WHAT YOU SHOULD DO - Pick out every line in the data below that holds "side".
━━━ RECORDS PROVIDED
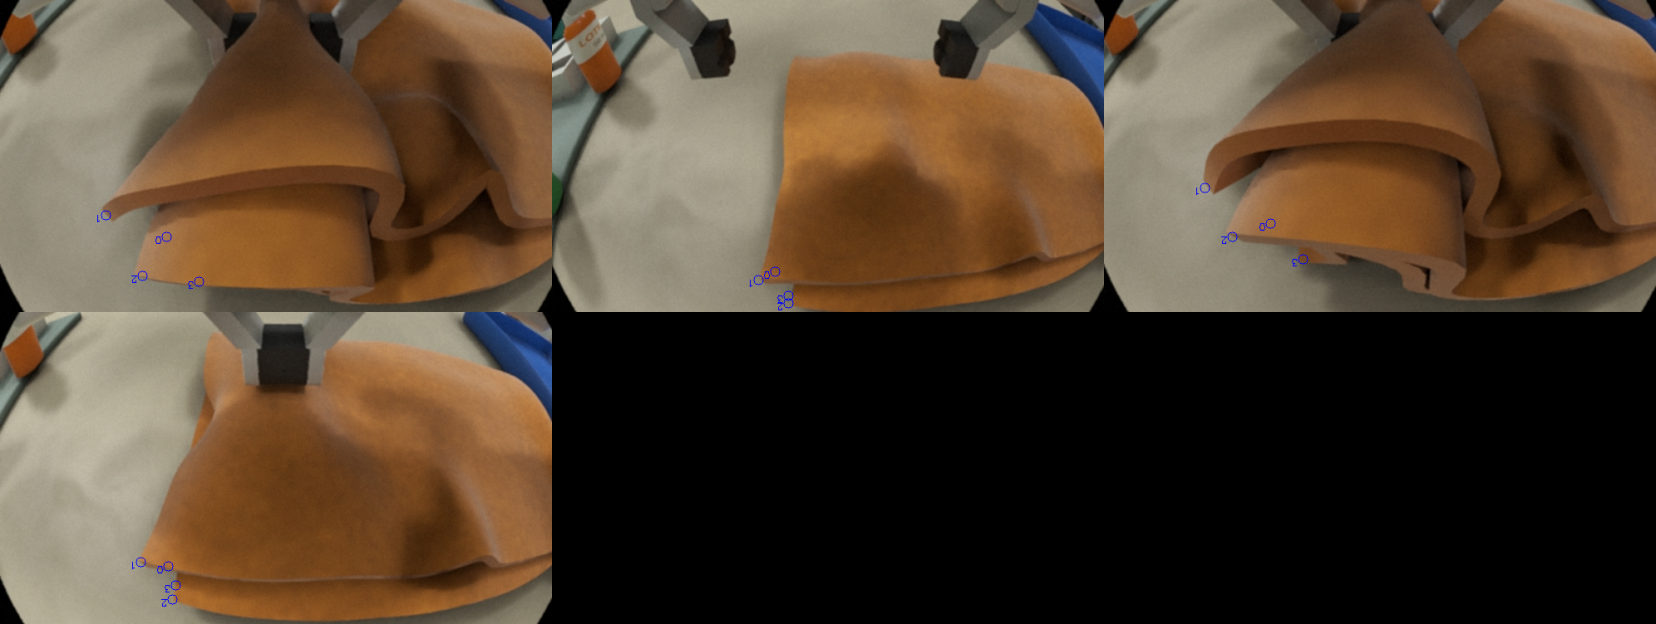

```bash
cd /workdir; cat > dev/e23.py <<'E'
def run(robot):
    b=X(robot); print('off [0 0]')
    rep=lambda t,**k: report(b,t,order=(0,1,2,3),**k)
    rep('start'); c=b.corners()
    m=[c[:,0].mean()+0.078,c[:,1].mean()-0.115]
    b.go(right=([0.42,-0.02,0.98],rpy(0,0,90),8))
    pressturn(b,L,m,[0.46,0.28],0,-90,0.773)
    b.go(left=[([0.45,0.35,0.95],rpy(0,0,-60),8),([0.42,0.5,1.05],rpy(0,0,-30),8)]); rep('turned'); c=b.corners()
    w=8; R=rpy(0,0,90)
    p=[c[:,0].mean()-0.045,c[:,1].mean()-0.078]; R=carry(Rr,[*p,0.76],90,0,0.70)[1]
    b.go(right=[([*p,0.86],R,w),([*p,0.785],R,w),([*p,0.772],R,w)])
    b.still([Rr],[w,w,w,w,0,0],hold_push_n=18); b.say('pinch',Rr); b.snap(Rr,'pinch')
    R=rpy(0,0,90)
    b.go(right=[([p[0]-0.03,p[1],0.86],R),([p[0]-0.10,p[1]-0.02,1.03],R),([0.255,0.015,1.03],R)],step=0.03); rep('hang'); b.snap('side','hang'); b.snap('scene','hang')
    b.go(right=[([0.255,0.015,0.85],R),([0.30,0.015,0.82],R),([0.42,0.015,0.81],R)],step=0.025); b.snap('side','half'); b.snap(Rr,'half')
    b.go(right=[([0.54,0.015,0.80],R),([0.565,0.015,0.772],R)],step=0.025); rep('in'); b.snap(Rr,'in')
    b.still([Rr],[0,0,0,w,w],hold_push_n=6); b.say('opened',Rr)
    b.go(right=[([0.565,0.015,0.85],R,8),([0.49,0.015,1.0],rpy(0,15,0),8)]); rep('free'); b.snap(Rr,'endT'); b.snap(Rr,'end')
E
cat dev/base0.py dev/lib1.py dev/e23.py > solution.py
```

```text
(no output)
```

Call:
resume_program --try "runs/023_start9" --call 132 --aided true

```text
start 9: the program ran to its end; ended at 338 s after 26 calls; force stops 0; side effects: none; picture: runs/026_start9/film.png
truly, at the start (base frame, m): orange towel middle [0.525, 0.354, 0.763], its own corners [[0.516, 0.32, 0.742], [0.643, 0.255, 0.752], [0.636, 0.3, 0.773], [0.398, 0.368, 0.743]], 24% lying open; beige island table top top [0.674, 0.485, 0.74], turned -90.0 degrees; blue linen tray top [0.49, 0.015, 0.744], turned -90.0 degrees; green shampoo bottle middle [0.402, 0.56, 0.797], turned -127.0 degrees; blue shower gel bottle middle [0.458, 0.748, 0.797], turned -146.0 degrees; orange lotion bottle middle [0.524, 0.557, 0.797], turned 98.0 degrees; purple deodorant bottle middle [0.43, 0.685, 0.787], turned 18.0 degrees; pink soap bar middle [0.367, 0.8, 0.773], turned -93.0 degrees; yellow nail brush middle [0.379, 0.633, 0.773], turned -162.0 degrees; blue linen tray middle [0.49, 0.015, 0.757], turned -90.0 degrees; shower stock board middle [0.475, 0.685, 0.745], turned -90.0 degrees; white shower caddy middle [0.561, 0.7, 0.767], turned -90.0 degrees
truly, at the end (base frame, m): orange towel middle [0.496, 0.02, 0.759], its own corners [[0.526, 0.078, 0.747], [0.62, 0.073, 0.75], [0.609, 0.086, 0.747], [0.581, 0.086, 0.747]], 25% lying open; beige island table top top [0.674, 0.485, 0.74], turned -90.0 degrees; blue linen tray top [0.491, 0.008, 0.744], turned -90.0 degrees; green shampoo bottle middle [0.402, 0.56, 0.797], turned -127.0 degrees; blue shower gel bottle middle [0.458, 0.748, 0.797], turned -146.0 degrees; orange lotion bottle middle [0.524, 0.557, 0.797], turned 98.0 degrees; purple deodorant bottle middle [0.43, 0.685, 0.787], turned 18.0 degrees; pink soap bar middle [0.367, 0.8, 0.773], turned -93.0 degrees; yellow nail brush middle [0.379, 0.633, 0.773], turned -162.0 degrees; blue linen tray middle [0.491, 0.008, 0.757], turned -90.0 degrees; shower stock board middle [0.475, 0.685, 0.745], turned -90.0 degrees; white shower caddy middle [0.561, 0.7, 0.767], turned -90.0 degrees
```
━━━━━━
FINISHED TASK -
    b.go(right=[([p[0]-0.03,p[1],0.86],R),([p[0]-0.10,p[1]-0.02,1.03],R),([0.255,0.015,1.03],R)],step=0.03); rep('hang'); b.snap('side','hang'); b.snap('scene','hang')
    b.go(right=[([0.255,0.015,0.85],R),([0.30,0.015,0.82],R),([0.42,0.015,0.81],R)],step=0.025); b.snap('side','half'); b.snap(Rr,'half')
start 9: the program ran to its end; ended at 338 s after 26 calls; force stops 0; side effects: none; picture: runs/026_start9/film.png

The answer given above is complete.